This could so easily have been a tale of woe… Perhaps don’t read on if you are of a nervous disposition when it comes to knitting projects and reckless behaviour.
At the first in person yarn show that I attended, post-pandemic, I fell in love with some beautiful Wool Kitchen hand-dyed yarn. It’s a blue-faced Leicester DK yarn with a zip dyed pattern. I have spent months gazing at this beautiful yarn in my stash, and day dreaming about what it was to become.
Finally, last autumn, the perfect pattern presented itself – the Wearing Jumper (Ravelry link) from Donna Smith’s Langsoond collection.
I eagerly wound the yarn and cast on. Sleeves first, then the body.
I spent a couple of months knitting on this delightful bottom-up raglan sweater. It has a clever neck construction which creates a really wearable high-necked sweater. Perfect in all the cold weather we have been having of late.
As I knitted, there were some niggling doubts. Quiet voices in my head. I was getting the correct gauge for the pattern, but I wasn’t loving the fabric. It was a bit too loose and stretchy.
Why do I ignore those voices? My brain almost always warns me when something isn’t quite right with a project, but I have a horrible tendency to just ignore myself and plough on.

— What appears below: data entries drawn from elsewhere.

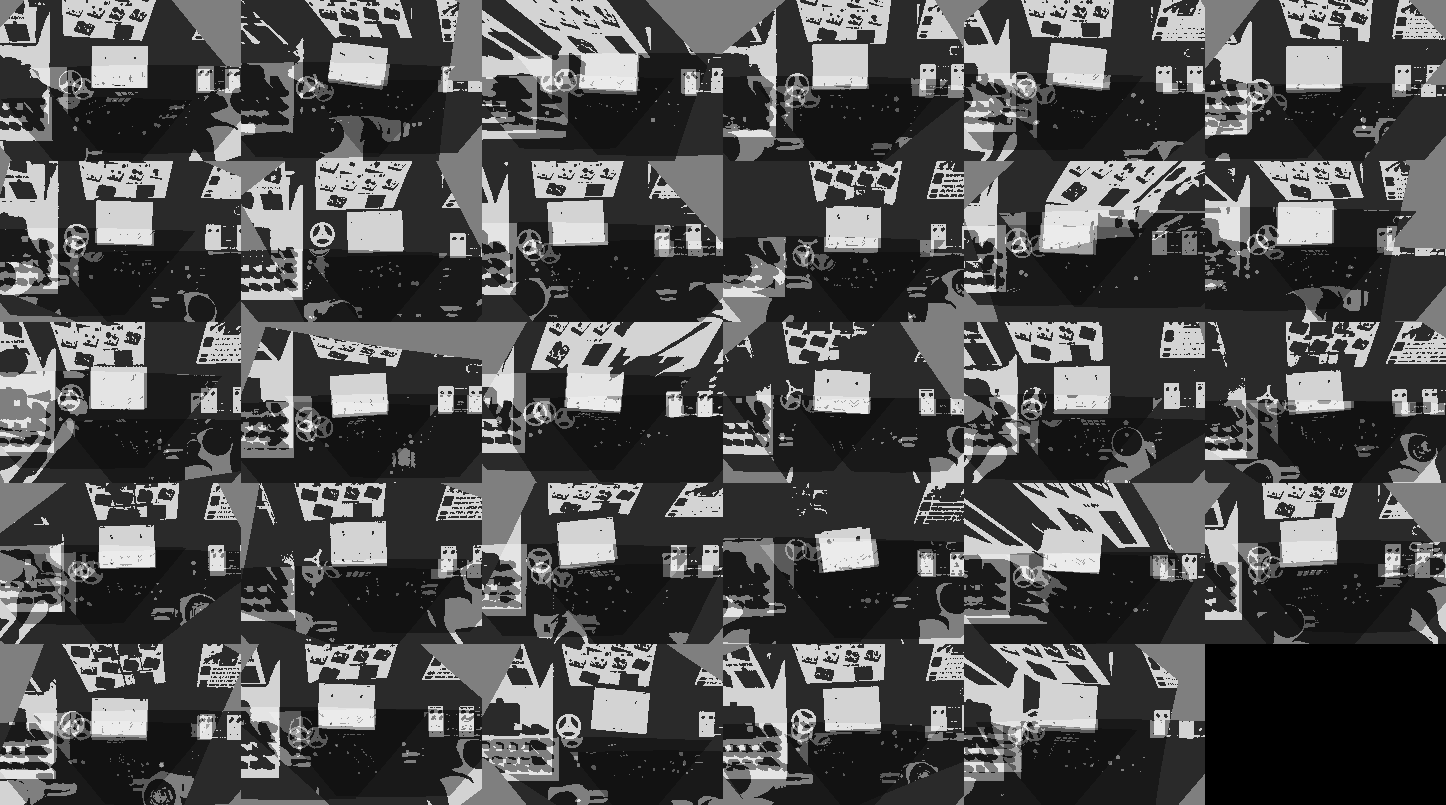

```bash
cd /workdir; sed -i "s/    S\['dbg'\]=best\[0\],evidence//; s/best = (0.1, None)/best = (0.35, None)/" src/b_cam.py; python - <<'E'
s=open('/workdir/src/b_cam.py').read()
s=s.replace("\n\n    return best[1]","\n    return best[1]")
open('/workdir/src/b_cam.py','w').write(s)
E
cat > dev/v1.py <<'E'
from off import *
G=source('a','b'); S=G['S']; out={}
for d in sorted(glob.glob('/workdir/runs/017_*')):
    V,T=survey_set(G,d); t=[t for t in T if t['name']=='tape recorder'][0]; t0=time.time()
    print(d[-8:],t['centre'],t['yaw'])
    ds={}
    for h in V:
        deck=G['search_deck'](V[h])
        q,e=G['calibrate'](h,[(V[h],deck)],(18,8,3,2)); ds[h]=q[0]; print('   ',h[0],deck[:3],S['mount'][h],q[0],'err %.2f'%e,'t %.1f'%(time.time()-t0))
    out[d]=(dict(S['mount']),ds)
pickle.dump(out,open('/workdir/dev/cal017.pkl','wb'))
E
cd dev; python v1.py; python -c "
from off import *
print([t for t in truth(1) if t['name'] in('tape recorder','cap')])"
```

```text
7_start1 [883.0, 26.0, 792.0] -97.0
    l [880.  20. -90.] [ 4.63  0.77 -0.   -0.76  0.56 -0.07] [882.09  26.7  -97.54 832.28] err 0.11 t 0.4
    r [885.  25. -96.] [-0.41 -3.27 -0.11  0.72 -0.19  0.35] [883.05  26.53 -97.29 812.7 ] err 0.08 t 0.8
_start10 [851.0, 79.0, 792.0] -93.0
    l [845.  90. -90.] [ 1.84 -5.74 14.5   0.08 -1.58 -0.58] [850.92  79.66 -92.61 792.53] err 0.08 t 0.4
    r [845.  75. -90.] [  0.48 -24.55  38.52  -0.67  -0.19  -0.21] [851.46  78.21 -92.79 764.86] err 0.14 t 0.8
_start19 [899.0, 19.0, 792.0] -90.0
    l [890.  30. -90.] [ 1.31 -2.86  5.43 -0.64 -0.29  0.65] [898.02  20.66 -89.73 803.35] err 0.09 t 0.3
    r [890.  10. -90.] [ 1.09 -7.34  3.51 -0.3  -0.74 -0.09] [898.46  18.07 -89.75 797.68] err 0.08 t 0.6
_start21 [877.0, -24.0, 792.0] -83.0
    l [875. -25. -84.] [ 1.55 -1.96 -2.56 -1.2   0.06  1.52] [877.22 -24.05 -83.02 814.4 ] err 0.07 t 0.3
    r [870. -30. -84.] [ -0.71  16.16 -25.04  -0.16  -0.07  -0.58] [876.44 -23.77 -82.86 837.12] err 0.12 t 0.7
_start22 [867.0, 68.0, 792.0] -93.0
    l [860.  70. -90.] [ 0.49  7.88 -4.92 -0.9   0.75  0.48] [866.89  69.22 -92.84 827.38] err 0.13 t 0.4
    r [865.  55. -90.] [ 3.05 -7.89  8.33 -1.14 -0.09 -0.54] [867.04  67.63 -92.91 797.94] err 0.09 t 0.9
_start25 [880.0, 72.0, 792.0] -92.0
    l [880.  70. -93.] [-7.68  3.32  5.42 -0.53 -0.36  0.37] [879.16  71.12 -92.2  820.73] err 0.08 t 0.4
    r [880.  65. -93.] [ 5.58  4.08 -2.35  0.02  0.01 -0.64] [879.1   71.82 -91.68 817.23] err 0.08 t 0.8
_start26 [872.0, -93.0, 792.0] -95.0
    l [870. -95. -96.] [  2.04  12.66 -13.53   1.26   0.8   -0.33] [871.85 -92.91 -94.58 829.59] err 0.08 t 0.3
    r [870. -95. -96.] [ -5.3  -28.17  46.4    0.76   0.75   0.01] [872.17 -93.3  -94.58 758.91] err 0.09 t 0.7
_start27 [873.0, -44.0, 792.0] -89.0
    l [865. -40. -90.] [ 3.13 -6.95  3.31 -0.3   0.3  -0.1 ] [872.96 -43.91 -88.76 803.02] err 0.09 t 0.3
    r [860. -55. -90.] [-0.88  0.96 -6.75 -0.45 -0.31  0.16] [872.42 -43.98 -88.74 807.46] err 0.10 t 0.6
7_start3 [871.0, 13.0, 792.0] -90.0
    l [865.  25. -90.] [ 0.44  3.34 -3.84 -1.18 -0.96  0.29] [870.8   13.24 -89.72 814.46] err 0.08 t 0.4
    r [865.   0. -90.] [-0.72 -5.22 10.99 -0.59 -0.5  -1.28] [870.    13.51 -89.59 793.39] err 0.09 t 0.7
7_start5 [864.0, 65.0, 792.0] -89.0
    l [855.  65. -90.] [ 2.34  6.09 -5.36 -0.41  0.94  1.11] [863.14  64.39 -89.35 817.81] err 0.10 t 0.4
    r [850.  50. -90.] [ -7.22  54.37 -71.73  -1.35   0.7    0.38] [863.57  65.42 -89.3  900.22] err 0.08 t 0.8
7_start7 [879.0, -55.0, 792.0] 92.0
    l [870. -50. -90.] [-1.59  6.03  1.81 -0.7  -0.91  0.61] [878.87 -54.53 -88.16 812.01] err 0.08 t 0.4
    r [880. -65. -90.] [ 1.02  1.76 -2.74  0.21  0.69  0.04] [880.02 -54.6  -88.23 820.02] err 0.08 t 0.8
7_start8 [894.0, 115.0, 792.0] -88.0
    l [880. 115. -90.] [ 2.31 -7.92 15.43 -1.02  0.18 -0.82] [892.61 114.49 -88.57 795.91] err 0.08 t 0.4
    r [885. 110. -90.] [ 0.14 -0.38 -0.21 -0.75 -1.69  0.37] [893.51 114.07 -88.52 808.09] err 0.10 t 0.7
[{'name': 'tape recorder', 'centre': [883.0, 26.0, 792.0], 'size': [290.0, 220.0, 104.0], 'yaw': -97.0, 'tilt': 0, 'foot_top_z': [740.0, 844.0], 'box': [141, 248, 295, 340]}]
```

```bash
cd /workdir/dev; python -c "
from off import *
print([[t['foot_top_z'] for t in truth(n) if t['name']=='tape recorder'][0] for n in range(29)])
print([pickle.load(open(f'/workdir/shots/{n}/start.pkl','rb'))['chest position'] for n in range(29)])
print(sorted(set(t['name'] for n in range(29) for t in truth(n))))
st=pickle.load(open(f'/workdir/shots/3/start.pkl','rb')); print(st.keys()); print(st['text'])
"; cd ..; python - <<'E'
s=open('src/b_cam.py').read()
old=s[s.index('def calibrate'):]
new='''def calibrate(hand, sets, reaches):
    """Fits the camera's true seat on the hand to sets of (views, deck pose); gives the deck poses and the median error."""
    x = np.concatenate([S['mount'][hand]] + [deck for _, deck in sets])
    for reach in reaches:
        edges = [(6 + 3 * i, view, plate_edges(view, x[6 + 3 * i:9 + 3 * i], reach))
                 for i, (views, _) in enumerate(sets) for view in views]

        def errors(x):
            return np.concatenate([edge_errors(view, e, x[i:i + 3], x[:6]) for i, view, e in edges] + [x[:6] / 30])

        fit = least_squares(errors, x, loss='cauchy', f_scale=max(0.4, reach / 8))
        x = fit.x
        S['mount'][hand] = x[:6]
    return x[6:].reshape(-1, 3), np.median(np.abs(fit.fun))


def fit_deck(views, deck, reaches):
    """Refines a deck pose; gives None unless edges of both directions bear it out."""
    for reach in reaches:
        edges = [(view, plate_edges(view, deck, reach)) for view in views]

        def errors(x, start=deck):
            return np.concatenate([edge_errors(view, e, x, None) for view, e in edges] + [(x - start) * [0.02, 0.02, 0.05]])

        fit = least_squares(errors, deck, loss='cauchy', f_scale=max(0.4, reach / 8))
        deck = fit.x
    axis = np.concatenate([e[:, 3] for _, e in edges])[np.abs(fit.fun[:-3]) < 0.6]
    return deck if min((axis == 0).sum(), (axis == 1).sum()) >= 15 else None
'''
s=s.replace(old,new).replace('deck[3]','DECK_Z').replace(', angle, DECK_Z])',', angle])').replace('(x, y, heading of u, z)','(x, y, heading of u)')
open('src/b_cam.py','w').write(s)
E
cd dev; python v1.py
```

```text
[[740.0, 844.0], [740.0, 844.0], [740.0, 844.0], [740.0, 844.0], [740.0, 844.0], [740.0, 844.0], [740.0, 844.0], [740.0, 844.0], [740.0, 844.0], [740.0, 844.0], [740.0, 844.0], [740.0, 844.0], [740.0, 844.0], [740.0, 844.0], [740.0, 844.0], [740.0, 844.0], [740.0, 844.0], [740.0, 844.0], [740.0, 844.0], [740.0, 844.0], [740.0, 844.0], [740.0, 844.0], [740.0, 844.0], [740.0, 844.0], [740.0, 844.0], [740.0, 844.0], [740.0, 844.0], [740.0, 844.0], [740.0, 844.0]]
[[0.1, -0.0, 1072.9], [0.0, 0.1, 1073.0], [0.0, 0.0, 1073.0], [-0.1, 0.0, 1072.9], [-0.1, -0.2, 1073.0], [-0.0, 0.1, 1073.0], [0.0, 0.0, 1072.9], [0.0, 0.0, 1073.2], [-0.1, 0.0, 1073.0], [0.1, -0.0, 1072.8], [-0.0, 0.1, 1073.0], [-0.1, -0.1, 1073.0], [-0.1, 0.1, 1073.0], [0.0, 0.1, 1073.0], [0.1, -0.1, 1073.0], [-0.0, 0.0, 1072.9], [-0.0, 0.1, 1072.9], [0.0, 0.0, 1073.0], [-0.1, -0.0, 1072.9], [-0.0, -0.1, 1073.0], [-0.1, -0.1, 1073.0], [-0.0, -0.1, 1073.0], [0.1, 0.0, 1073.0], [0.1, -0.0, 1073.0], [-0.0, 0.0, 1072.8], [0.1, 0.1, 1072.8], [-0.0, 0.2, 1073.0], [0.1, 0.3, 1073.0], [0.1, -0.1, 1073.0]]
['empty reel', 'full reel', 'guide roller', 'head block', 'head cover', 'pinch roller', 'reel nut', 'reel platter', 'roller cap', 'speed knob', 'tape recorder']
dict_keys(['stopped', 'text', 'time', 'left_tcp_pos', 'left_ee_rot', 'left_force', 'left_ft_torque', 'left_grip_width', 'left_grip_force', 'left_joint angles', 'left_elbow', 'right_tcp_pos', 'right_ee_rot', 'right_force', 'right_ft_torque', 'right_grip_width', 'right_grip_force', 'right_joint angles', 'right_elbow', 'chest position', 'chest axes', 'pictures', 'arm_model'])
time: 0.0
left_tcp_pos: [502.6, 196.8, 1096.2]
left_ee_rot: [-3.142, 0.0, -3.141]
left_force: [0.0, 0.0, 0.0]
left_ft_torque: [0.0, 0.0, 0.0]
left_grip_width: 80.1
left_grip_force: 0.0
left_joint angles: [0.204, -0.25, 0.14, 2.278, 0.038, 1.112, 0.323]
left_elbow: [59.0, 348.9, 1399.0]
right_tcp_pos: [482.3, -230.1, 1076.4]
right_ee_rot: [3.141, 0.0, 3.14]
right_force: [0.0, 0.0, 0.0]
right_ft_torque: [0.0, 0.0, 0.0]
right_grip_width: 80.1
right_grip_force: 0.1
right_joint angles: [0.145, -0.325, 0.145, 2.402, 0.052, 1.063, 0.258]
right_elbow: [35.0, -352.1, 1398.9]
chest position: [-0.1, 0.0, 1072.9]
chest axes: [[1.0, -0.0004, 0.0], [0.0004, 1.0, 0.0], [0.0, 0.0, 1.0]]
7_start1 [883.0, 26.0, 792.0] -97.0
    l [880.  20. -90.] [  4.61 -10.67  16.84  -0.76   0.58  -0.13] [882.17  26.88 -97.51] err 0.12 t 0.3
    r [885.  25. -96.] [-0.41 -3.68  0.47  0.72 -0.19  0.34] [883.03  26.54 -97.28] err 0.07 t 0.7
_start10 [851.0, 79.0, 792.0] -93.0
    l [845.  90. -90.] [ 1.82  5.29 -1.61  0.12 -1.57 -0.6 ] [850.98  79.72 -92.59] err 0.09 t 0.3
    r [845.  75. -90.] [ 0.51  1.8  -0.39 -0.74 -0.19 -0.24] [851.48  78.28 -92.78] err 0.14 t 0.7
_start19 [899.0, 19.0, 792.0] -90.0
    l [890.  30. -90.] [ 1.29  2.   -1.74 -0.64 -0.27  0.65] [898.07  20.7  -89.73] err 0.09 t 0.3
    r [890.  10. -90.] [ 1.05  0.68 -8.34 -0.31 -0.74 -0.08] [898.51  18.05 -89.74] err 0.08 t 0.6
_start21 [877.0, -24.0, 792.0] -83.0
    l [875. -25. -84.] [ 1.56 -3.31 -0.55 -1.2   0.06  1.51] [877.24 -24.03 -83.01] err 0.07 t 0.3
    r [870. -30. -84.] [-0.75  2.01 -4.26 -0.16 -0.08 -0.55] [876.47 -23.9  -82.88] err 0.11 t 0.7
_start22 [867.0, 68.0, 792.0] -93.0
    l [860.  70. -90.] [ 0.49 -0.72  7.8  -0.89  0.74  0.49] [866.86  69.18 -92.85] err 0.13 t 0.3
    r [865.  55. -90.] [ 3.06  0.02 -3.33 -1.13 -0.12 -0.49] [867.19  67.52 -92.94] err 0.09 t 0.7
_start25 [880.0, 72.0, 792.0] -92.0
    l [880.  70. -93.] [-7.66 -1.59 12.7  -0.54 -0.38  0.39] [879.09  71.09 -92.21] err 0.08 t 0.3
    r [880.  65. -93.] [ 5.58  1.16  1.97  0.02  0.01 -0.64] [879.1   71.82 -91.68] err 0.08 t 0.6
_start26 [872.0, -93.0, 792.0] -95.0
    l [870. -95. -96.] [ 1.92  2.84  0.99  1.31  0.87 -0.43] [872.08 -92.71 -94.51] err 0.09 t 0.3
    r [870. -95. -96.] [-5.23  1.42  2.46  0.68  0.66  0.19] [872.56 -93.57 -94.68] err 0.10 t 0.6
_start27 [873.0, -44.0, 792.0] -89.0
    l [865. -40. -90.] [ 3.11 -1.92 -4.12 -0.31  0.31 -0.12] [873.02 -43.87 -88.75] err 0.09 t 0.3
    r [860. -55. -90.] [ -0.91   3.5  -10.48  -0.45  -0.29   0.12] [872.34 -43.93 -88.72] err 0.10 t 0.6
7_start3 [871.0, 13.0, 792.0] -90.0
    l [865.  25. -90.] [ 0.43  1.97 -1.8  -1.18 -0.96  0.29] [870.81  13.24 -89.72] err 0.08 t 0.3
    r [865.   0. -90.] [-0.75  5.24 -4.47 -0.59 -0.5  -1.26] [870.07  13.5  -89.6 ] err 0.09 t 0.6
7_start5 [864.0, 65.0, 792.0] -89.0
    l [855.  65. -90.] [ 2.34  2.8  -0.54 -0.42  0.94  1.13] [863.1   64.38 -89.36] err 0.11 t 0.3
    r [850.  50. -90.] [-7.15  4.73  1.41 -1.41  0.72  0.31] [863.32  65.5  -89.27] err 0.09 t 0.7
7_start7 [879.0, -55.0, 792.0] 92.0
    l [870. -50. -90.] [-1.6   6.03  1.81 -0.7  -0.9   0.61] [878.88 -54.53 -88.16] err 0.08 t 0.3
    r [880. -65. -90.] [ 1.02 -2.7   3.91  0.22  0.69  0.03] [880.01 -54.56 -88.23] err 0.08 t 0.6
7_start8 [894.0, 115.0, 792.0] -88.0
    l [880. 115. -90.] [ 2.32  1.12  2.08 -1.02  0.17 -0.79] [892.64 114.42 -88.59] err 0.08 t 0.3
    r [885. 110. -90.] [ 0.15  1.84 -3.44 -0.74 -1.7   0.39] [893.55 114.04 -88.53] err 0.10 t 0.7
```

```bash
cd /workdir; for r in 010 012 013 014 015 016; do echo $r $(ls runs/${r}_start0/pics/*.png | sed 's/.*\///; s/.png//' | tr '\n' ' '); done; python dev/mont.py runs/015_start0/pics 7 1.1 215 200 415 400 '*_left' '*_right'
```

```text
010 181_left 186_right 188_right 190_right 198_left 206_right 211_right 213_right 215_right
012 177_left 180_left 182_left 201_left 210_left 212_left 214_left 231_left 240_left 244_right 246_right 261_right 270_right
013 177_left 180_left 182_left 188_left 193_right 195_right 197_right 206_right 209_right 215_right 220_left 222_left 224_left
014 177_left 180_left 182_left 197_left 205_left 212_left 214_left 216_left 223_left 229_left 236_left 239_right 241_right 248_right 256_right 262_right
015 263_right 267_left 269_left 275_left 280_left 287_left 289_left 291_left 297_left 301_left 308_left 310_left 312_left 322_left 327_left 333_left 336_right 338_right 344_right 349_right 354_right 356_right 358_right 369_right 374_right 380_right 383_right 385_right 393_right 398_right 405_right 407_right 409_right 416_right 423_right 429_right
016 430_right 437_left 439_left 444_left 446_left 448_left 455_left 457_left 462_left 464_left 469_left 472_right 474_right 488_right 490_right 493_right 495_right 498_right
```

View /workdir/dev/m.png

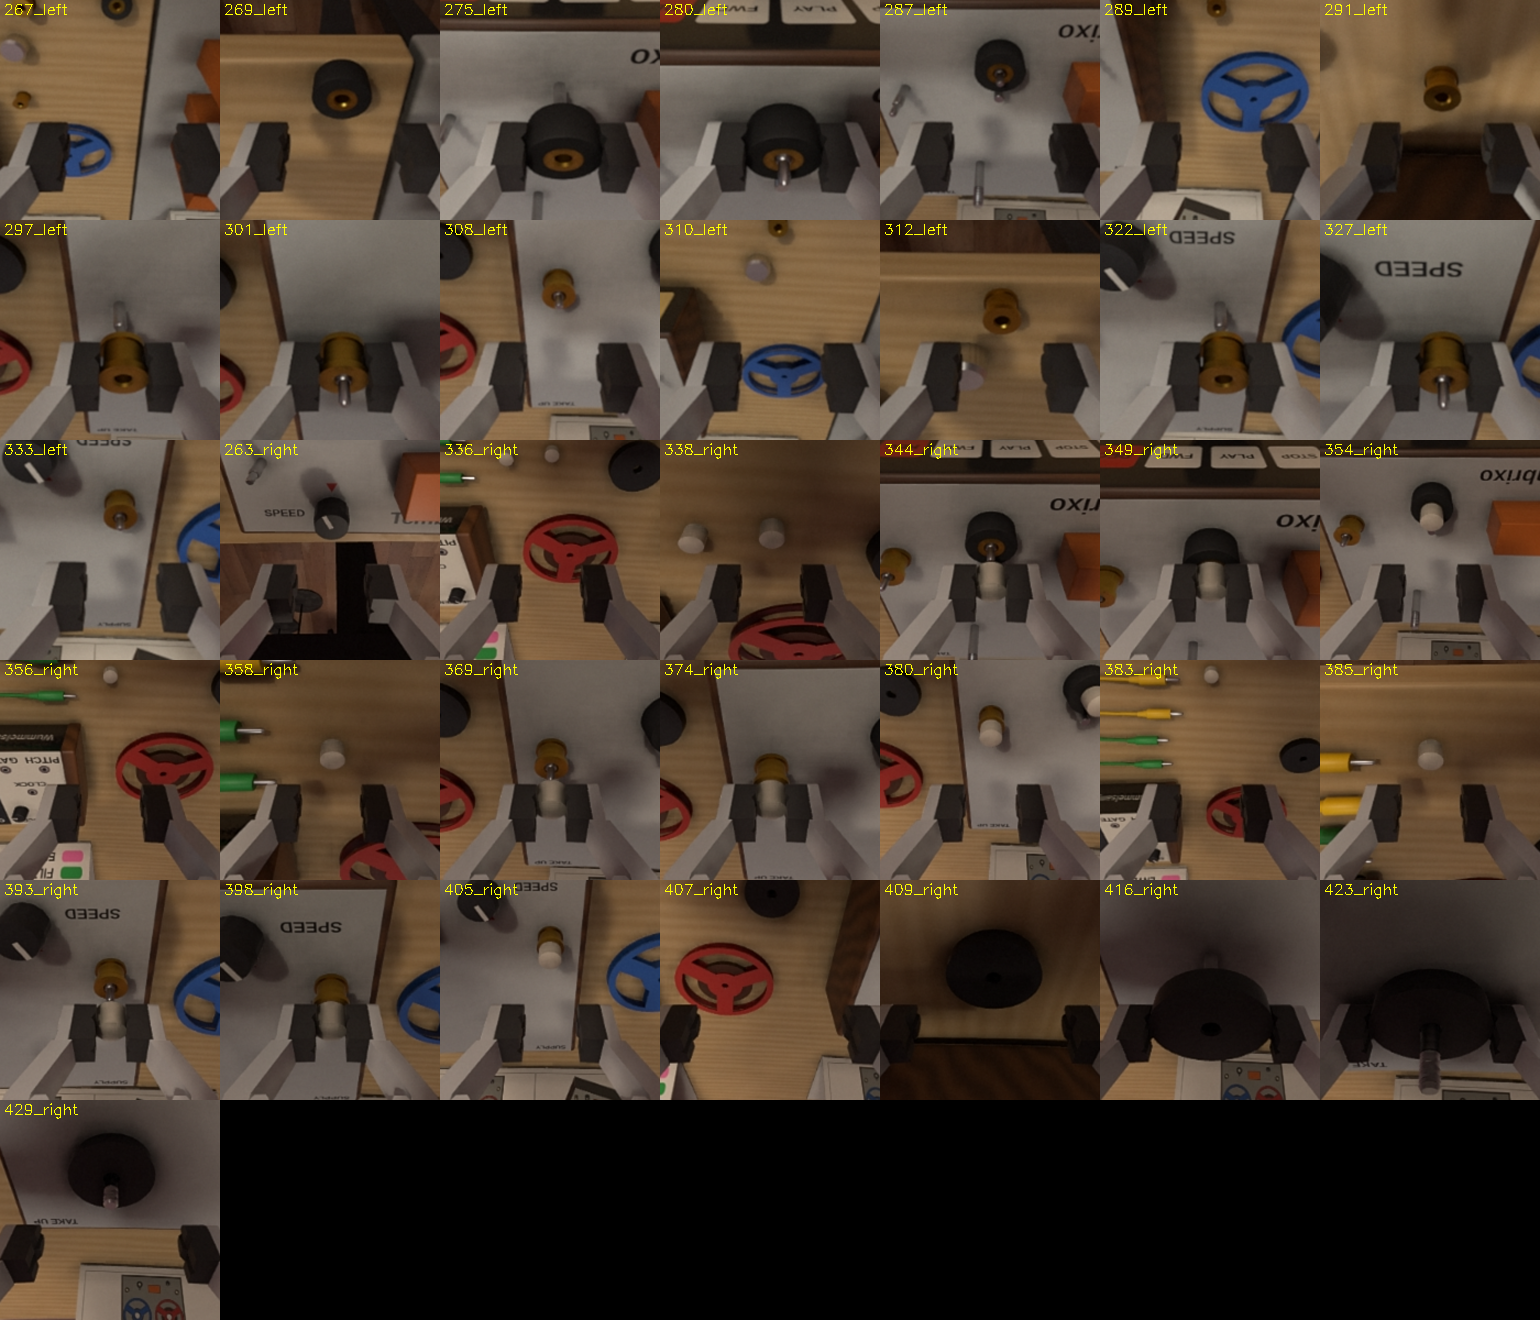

Once the knitting was complete, I soaked the sweater and laid it out to dry. I was so pleased to have finished a garment for myself. The first one in a long time! However the fabric was floppy, and as I feared, didn’t look too great as the gauge wasn’t particularly well-suited to this yarn. A large swatch could have told me this at the start of the project. Ahem…
Once it was dry I tried it on, and realised I was very unlikely to wear it in its current state. It was stretchy and floppy and felt saggy and baggy. Not what you generally want from a garment! As far as I could see, I had three options:
Gift the garment to someone else.
Frog it*, and reknit at a tighter gauge and perhaps in a bigger size.
Throw it in the tumble drier to see whether I could felt it just enough to tighten everything up.
I ruled out option 1 as it wasn’t going to look great on someone else either! I am way too lazy to choose option 2. I know that lots of people do frog entire sweaters, but I just couldn’t face it. So I took a huge risk and threw the slightly damp sweater into my tumble drier.
I tumbled it for half an hour on a medium heat, and thought about how I would feel if it came out like cardboard. I calculated that it was around 50 hours worth of work, not to mention the cost of the yarn! I generally like to think of myself as quite a cautious person, but this was throwing up a very impulsive side to my nature.
And breathe.
I am delighted to say that my gamble paid off!
The fabric tightened up. The holey-ness was gone! And all of a sudden I had a Wearing Jumper – something that would actually get worn.
So what did I learn?
Knit a good-sized swatch Jen. Good grief!
Listen to the quiet voices in your head while you work on a project.
And if the worst comes to the worst, sometimes a gamble can pay off.
I am definitely not advocating that anyone recklessly throws 50 hours worth of knitting into the tumble drier on the off-chance. But my question to you is this…
Would you have risked it?
Just to clarify: There was no inherent problem with either the yarn or the pattern. It was simply that I hadn’t checked that the yarn made a suitable fabric when knitted at the pattern gauge. I got lucky because the pattern was written with plenty of positive ease, so my ever-so-slightly felted jumper still fits really well.
*Frogging is the action of ripping out your knitting. It is named this way as “rip-it” is the noise a frog makes.